Amolas Cafe is a cafe in Bali. The name comes from the area it sits in, the kind of geographic grounding that gives a local brand real roots rather than a made-up name with no connection to the place.

The brief was a rebrand to bring the cafe's identity up to where the market is now. Bali's cafe scene has changed significantly over the last several years, driven partly by the volume of international visitors and partly by a local creative community that has raised the visual standard for what a cafe brand is expected to look like. A brand that looked fine five years ago can look dated against that backdrop today without anything having changed about the cafe itself.

The market this brand has to work for

Bali is one of the more interesting branding challenges in Indonesia because the audience is genuinely split. Local customers have their own expectations. International visitors, mostly from Australia, Europe, and East Asia, have theirs. These two audiences overlap but they are not the same, and a brand that speaks only to one of them is leaving half the room out.

The Amolas rebrand needed to land with both. That meant avoiding the visual clichés that international visitors have come to associate with generic Bali cafe branding, the tropicana palm fronds, the boho script fonts, the washed-out earthy palette, while also not drifting so far into a cold, globally-legible direction that the brand loses its local character entirely.

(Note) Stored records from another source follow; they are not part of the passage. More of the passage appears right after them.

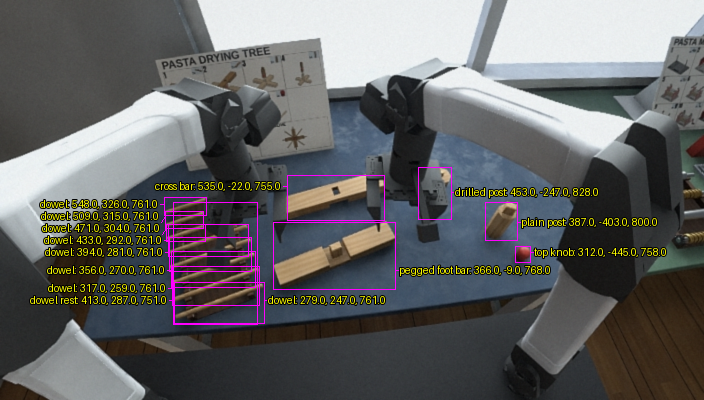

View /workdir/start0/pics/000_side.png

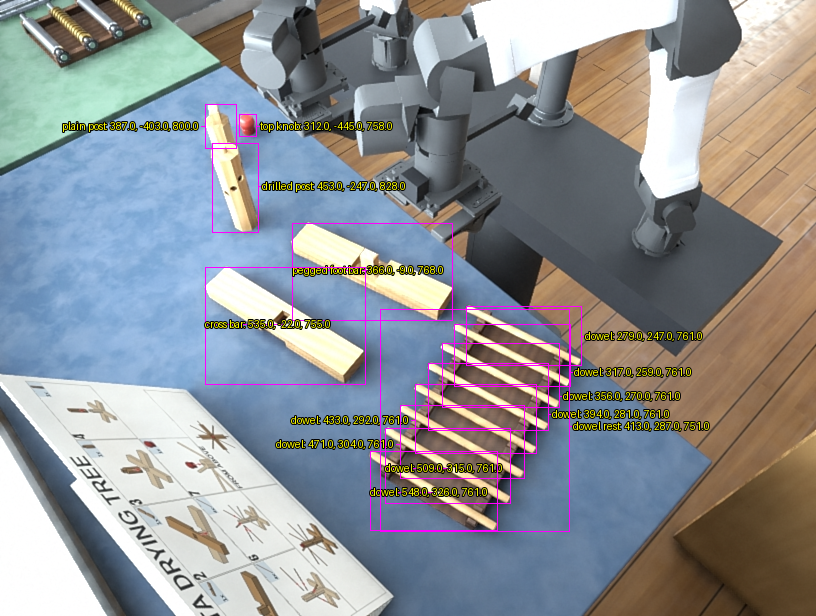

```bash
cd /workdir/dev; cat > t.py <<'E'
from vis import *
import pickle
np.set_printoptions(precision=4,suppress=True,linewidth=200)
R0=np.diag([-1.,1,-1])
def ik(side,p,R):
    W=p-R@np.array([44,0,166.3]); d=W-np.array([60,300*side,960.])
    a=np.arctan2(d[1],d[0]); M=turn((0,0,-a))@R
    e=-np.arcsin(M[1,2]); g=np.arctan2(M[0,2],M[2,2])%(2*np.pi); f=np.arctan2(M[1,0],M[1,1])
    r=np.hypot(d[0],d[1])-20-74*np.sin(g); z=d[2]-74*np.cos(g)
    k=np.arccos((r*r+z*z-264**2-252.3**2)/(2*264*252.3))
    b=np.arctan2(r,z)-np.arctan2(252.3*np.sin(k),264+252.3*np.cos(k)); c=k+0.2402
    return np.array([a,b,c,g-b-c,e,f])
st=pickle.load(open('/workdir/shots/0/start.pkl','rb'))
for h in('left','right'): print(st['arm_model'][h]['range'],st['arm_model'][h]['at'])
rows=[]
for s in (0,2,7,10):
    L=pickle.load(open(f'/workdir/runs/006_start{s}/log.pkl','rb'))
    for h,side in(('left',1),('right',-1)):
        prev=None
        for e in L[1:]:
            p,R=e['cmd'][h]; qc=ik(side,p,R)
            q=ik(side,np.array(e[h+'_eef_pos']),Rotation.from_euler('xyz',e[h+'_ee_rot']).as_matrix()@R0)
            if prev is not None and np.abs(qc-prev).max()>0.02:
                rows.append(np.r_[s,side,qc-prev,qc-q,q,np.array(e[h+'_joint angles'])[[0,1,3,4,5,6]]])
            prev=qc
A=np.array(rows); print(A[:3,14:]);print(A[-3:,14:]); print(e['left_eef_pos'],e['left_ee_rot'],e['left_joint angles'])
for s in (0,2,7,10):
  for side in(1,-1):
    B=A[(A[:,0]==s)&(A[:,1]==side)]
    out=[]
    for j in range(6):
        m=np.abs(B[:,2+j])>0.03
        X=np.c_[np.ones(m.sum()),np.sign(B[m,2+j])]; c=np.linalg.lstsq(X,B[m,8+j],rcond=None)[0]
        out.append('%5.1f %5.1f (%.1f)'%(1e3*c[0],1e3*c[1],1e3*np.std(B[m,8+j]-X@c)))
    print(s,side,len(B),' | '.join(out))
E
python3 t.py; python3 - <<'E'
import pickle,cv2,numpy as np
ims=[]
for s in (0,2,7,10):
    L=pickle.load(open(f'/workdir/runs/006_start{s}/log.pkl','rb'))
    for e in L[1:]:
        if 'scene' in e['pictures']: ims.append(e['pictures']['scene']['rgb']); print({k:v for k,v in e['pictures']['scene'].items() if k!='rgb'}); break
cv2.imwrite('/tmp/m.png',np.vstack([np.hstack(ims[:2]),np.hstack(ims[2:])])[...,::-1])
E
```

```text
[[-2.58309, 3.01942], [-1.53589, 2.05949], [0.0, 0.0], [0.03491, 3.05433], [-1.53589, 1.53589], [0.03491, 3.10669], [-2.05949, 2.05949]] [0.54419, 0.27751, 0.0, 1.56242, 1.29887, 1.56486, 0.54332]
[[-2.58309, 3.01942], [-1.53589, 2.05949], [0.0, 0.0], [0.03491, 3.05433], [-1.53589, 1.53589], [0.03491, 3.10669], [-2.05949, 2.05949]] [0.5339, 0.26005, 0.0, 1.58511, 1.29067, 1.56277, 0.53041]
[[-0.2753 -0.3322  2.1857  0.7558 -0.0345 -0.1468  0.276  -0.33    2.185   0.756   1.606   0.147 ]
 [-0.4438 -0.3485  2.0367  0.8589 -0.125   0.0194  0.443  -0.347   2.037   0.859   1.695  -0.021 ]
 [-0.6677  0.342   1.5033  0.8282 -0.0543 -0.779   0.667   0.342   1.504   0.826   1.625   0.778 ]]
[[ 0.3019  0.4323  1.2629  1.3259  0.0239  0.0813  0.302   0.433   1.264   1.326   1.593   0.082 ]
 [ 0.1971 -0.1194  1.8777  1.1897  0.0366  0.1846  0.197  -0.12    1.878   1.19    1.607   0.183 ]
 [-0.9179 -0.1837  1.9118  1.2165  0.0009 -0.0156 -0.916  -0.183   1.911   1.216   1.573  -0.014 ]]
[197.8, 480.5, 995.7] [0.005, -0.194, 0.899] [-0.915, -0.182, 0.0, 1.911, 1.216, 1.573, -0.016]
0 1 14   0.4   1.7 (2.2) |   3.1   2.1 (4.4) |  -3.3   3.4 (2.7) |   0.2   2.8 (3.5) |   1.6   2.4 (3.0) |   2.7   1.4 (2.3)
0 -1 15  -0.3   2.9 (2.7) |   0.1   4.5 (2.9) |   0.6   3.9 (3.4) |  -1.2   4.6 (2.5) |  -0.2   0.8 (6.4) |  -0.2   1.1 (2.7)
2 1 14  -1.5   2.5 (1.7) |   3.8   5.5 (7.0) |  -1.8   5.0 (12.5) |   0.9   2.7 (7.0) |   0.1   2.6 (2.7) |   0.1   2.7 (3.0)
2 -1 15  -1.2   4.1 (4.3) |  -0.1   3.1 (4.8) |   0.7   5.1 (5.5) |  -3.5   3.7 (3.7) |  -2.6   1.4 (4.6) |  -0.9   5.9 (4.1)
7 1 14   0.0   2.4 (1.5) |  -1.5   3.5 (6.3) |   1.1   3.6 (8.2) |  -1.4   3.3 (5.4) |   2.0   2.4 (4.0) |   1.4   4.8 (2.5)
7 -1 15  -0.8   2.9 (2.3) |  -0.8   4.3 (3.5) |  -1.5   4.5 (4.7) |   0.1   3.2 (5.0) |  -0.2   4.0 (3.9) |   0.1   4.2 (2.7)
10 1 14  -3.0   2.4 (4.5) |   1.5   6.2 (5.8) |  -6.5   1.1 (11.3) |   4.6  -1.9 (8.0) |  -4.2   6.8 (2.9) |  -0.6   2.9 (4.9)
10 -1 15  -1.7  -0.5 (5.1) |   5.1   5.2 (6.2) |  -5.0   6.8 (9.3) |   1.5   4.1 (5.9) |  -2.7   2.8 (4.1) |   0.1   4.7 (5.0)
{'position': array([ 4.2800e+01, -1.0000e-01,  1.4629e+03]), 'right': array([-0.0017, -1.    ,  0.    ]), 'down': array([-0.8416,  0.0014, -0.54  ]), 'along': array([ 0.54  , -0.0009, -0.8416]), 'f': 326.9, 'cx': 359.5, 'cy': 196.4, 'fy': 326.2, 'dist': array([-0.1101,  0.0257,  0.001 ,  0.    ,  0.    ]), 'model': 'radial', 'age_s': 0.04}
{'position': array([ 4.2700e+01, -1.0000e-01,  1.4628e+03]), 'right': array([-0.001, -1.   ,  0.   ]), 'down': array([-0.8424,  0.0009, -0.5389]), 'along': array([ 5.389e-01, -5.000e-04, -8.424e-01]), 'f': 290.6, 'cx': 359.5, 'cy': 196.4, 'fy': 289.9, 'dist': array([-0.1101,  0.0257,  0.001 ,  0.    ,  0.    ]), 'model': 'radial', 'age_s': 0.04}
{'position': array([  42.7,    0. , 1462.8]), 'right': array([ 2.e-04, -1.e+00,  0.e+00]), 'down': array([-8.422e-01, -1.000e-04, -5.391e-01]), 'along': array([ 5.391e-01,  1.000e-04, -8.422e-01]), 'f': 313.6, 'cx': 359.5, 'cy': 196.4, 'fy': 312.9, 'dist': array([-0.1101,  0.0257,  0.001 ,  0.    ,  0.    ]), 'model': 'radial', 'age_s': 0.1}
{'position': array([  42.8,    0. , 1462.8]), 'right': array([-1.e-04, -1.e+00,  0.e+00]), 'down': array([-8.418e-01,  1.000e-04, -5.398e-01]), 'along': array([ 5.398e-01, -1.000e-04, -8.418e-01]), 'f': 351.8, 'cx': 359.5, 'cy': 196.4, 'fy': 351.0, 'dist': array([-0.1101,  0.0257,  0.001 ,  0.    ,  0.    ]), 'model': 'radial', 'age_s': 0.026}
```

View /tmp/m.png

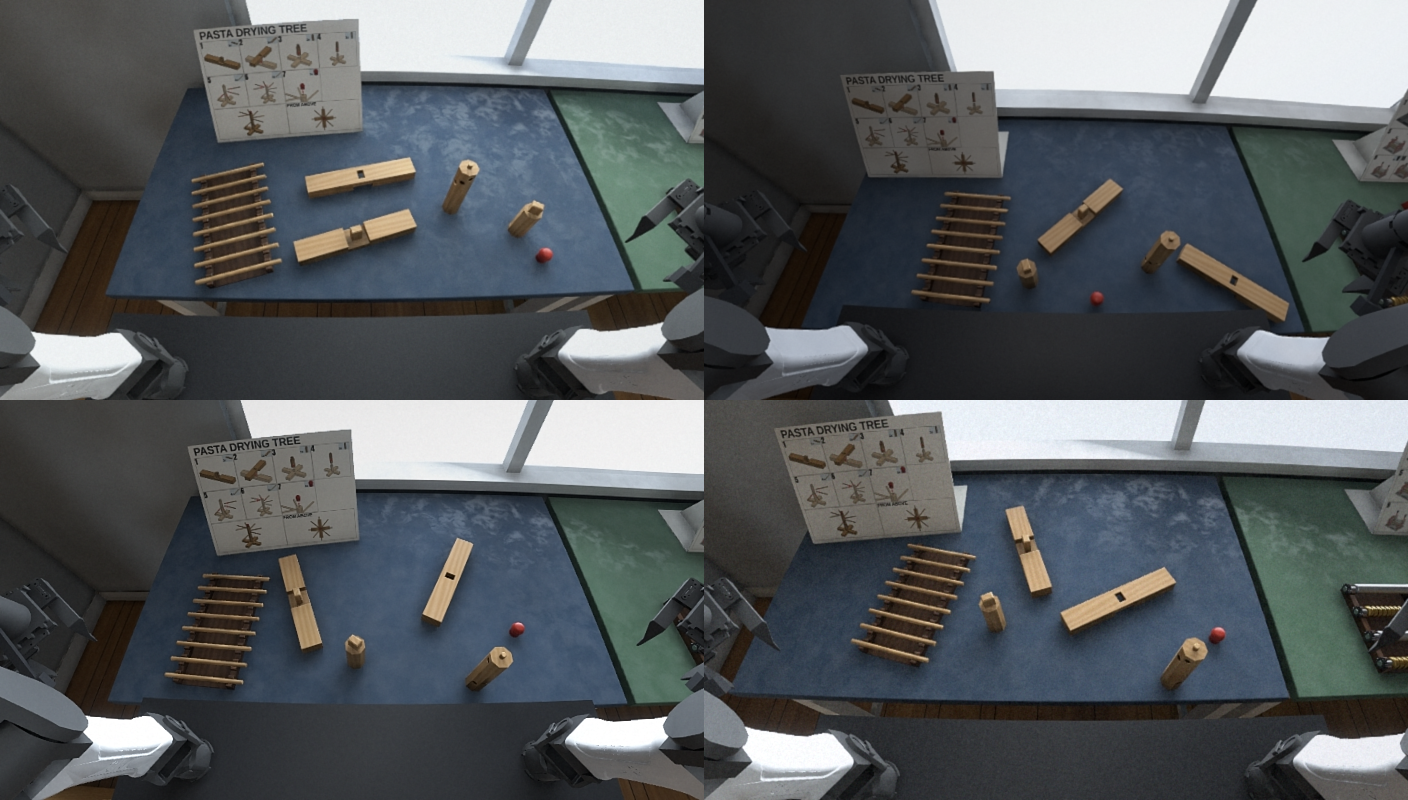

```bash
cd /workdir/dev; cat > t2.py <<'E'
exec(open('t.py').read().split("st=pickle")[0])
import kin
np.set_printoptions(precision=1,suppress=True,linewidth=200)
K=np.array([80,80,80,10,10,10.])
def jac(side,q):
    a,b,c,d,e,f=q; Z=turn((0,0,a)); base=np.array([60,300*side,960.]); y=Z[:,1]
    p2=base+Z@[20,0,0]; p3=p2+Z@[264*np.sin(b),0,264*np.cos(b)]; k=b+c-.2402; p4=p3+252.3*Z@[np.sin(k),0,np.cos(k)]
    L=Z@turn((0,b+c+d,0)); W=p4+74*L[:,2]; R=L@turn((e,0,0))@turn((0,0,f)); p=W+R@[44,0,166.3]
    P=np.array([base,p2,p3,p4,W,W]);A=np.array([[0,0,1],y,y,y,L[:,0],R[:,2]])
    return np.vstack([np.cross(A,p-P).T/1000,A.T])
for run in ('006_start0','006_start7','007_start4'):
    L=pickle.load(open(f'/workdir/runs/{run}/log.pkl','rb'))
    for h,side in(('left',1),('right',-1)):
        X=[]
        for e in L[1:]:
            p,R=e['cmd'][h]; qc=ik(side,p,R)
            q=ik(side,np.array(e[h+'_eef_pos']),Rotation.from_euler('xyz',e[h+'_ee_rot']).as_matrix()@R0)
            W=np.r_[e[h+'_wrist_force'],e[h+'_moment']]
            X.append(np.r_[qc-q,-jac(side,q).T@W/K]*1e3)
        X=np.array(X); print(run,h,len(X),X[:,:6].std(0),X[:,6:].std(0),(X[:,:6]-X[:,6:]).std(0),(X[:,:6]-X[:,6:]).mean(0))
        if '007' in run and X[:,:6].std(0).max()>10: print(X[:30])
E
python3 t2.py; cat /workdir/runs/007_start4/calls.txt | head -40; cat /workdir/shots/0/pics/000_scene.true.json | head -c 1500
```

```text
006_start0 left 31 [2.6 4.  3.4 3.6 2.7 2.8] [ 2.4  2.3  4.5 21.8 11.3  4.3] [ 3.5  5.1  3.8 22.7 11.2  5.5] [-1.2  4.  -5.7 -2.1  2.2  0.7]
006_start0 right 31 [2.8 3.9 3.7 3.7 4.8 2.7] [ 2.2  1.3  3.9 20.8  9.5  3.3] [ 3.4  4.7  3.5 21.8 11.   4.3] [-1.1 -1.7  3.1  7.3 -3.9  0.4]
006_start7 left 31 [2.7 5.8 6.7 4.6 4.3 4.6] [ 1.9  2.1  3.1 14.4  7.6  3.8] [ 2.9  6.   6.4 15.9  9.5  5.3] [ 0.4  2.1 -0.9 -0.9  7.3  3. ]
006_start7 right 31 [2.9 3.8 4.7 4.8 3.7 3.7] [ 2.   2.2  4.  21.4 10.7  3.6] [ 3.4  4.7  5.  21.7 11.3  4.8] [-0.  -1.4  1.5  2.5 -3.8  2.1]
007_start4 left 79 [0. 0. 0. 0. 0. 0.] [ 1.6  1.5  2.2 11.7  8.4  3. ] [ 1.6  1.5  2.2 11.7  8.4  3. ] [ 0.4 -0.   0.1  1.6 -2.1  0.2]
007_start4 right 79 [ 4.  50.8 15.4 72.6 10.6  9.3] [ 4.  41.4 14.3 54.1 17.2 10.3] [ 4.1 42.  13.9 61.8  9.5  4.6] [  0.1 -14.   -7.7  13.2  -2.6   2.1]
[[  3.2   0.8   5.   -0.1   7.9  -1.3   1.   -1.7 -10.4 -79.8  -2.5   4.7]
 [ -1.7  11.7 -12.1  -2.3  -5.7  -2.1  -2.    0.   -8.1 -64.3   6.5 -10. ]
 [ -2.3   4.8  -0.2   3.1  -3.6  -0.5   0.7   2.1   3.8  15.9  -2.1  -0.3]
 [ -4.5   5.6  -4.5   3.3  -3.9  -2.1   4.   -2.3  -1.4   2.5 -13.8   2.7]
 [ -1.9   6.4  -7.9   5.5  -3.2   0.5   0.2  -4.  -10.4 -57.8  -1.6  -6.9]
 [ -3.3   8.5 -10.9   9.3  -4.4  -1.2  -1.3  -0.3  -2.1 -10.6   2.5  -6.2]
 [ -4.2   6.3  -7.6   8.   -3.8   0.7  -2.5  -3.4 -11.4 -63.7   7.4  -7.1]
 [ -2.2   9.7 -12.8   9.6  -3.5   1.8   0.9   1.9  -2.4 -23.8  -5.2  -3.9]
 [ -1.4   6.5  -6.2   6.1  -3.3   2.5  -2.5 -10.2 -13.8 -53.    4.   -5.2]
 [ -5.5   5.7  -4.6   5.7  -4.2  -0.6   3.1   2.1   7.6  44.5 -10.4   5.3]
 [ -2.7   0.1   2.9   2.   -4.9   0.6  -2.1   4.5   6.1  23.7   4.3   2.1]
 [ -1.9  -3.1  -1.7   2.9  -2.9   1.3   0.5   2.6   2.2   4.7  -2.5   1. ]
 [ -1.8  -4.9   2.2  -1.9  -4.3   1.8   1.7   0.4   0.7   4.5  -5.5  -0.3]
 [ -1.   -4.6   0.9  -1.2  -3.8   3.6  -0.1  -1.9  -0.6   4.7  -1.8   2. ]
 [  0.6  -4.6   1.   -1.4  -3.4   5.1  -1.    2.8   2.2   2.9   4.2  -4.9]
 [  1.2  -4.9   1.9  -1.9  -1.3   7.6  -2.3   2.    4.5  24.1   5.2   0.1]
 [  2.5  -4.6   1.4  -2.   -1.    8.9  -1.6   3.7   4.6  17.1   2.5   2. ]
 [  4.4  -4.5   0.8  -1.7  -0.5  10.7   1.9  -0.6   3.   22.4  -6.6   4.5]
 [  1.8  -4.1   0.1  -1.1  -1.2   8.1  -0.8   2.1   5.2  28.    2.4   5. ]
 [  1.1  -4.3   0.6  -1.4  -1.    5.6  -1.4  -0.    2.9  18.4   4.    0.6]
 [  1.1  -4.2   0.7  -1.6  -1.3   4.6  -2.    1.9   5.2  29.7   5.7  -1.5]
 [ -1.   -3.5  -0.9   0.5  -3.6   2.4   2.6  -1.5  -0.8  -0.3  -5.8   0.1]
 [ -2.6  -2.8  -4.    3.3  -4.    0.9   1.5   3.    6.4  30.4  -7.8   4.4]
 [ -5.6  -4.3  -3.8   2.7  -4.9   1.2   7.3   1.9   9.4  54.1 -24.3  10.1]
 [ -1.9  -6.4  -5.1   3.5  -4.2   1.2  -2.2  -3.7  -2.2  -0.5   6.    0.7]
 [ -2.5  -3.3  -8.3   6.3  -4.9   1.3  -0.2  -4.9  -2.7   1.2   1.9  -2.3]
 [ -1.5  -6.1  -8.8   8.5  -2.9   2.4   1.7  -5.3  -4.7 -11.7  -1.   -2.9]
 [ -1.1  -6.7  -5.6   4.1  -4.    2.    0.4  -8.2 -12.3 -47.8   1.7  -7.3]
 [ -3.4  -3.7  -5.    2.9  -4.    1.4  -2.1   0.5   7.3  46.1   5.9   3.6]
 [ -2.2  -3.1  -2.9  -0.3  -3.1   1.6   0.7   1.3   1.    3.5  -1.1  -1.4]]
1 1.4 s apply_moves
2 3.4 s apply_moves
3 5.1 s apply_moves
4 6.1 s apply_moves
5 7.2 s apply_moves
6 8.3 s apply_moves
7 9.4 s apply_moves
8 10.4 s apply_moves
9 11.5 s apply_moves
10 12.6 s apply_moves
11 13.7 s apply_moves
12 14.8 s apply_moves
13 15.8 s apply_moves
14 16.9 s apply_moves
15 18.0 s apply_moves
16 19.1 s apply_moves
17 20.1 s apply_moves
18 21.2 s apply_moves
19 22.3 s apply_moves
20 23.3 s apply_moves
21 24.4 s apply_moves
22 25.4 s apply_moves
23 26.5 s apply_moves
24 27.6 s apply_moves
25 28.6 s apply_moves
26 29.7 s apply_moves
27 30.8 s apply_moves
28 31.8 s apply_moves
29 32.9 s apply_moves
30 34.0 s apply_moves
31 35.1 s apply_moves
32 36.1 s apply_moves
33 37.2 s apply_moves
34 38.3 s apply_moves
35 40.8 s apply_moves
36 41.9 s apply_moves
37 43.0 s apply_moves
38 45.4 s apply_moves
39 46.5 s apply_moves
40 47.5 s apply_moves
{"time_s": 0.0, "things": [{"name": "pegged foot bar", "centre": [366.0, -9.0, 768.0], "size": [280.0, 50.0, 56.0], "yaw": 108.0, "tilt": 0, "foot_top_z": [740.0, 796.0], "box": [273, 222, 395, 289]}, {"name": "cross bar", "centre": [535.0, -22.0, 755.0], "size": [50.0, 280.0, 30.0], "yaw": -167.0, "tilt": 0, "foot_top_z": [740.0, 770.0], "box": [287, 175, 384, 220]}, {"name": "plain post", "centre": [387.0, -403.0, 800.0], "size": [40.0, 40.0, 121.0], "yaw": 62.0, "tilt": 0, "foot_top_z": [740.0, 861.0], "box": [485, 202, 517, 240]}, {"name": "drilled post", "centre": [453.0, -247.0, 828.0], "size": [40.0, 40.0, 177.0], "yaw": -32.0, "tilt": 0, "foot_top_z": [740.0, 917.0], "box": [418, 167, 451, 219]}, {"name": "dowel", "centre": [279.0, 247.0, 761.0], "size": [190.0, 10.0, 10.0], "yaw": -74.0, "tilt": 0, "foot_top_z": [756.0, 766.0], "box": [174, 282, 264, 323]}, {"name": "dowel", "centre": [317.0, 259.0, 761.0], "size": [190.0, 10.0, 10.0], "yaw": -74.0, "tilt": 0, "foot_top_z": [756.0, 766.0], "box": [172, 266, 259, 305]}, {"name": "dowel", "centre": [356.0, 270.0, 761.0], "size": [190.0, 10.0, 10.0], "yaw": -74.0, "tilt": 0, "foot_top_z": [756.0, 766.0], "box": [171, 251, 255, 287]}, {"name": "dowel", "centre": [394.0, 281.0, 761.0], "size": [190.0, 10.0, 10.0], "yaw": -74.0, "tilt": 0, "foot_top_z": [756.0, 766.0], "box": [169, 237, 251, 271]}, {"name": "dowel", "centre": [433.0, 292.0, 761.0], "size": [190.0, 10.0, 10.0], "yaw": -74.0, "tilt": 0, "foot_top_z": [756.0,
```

The answer was somewhere in between, but not in a compromised way. Fresh, clean, personality-driven enough to feel distinct, and local enough to feel like it actually belongs to the place it is named after.

What the identity covers

The rebrand delivered a complete new visual identity: logo and brand mark, colour system, typography, brand application across the cafe's touchpoints, packaging and takeaway materials, and the digital presence that a Bali cafe lives on as much as its physical space.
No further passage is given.